Bem no meio do rio Sena tem uma ilha chamada Ile de la Cité, onde se encontra a catedral de Notre-Dame. Foi lá que Paris começou a existir, no século III AC, ocupada pelos parisii, gauleses de origem celta. Eles deram à cidade o nome de Lutèce. Povo pacato, evoluiu nas artes e no comércio até 52 AC, quando a cidade foi conquistada pelos romanos. Roma não destruiu a cultura gaulesa, mas impôs, suavemente, a "romanização" da Gália (França), e de Lutèce, dando origem ao que hoje é conhecida como a civilização galo-romana, que florescerá até 406-407, quando começam as invasões bárbaras.
Num passeio que me custou 4 horas de caminhada, visitei as entranhas da cidade-luz. Eis o resumo:

Cripta arqueológica de Notre-Dame. Os vestígios da passagem dos romanos por Paris foram descobertos em 1965, durante as escavações para a construção de um estacionamento subterrâneo. Como este sítio arquelógico se encontra bem embaixo do pátio da catedral de Notre-Dame, a prefeitura resolveu construir uma cripta subterrânea. Modelo único no mundo, a cripta abriga, num espaço de 117m de comprimento por 24m de largura, in situ, os restos mais bem conservados da arquitetura galo-romana.

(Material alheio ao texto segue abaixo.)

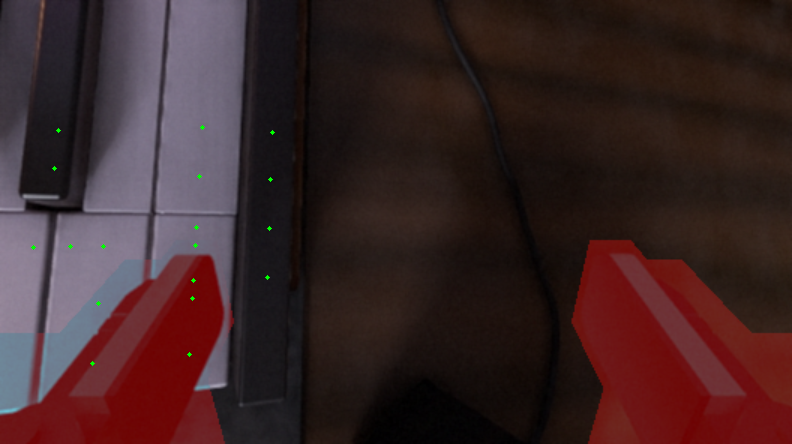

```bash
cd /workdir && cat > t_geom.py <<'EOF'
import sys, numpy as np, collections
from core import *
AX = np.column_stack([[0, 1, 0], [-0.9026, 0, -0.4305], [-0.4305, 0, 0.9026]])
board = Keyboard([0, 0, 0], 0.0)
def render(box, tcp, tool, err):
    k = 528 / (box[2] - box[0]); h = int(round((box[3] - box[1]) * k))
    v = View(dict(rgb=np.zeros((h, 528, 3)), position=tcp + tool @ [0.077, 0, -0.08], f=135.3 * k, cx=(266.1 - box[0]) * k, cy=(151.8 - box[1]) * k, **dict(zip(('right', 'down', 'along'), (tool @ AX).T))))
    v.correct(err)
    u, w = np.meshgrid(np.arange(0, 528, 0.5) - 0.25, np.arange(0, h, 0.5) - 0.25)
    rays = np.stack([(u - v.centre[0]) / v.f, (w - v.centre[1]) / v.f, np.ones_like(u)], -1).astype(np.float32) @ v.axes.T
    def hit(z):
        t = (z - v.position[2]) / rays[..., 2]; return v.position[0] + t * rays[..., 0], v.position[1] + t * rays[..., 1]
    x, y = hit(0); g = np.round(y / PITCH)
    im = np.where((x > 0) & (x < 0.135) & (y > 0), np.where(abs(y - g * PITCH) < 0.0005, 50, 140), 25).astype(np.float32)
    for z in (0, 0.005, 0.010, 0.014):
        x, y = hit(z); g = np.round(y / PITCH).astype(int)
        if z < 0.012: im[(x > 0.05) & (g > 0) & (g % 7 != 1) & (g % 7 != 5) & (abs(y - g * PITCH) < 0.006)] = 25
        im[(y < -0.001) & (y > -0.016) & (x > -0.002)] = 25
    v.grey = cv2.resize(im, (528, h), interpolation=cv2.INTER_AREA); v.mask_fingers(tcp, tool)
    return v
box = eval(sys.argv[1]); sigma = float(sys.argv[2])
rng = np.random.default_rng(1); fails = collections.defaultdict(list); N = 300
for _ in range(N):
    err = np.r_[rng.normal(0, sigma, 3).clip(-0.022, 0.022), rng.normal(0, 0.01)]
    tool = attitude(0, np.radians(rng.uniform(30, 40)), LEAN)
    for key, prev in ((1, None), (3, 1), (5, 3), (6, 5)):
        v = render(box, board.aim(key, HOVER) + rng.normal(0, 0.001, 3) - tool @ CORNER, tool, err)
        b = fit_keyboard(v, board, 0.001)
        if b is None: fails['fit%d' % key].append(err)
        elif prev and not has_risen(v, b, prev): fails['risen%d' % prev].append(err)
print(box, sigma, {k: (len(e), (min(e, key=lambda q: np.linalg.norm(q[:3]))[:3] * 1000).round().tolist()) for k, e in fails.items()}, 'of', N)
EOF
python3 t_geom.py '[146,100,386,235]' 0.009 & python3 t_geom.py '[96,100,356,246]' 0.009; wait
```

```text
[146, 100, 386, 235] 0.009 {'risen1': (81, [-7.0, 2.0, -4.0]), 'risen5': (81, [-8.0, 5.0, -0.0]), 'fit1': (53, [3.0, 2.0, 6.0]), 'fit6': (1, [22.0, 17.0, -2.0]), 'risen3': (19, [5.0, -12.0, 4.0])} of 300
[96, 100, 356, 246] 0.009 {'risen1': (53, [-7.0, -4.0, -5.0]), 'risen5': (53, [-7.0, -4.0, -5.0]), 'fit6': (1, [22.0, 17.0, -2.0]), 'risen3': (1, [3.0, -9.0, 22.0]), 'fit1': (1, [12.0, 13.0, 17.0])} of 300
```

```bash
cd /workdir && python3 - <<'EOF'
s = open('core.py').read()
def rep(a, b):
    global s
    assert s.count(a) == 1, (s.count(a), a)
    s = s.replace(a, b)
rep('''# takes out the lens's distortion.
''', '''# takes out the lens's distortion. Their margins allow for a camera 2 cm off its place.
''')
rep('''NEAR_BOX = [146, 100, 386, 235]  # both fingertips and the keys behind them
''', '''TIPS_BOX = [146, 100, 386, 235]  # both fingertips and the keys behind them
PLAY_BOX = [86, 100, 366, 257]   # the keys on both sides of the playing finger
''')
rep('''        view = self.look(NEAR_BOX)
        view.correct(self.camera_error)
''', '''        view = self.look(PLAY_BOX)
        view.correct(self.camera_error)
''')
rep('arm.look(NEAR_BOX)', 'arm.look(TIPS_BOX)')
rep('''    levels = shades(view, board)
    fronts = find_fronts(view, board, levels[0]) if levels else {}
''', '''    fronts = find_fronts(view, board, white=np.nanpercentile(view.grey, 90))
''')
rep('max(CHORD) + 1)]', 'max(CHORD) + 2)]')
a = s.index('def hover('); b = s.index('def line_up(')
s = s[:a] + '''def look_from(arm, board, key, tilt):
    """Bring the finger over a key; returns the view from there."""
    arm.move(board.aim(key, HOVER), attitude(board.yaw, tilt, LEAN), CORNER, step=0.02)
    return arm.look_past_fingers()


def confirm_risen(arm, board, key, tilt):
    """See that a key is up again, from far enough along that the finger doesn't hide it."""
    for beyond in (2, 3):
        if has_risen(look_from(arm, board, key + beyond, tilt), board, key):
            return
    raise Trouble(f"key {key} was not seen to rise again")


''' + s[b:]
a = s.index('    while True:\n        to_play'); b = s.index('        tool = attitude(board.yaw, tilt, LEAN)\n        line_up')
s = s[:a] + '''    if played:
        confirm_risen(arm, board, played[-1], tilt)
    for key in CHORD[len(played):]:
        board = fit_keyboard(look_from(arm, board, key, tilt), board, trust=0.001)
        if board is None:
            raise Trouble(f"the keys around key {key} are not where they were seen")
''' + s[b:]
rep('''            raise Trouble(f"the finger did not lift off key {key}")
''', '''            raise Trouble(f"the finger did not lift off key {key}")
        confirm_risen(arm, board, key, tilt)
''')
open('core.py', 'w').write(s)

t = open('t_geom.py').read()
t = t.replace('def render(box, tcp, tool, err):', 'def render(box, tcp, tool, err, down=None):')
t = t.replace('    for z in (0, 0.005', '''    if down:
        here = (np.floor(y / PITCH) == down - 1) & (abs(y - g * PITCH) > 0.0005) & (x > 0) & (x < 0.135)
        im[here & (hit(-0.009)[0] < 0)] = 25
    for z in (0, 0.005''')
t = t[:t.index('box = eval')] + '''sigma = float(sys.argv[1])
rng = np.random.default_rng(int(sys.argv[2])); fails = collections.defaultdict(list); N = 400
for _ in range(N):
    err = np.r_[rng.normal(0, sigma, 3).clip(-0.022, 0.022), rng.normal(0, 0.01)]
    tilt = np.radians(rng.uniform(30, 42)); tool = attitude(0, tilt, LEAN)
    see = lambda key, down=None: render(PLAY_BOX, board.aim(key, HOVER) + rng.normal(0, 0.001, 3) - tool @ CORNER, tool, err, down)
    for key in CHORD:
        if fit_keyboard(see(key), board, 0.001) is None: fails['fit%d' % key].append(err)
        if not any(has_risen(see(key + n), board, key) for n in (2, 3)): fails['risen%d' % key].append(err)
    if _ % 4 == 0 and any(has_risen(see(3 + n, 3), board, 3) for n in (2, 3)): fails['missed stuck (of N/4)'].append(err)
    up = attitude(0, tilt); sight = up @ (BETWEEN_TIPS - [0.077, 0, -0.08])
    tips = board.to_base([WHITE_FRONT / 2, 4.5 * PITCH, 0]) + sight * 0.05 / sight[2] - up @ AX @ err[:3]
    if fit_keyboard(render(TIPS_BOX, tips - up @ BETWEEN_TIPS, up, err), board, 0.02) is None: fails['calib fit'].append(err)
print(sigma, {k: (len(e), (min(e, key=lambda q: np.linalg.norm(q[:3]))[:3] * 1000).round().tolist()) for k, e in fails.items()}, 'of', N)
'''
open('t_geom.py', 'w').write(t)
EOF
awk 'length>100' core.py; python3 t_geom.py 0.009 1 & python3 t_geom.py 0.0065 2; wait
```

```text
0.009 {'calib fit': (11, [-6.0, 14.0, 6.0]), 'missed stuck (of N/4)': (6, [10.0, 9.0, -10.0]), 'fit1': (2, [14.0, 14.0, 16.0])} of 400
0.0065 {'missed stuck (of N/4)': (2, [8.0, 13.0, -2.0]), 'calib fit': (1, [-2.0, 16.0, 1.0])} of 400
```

Cripta arquelógica de Notre-Dame, bem embaixo da catedral.

Cripta arqueológica de Notre-Dame. Aqui, o que sobrou de uma cave.

Termas do museu de Cluny. Datam dos séculos II e III da era cristã. O vestígio mais bem conservado é o do frigidarium, onde os parisii tomavam o banho inicial, que era frio. Em seguida, passavam para o tepidarium, para o banho de água morna, para terminar no caldarium, a versão romana da sauna. Para finalizar o relaxamento, o visitante se dirigia aos jardins para assistir a um concerto, ou a uma conferência (mens sana in corpore sano).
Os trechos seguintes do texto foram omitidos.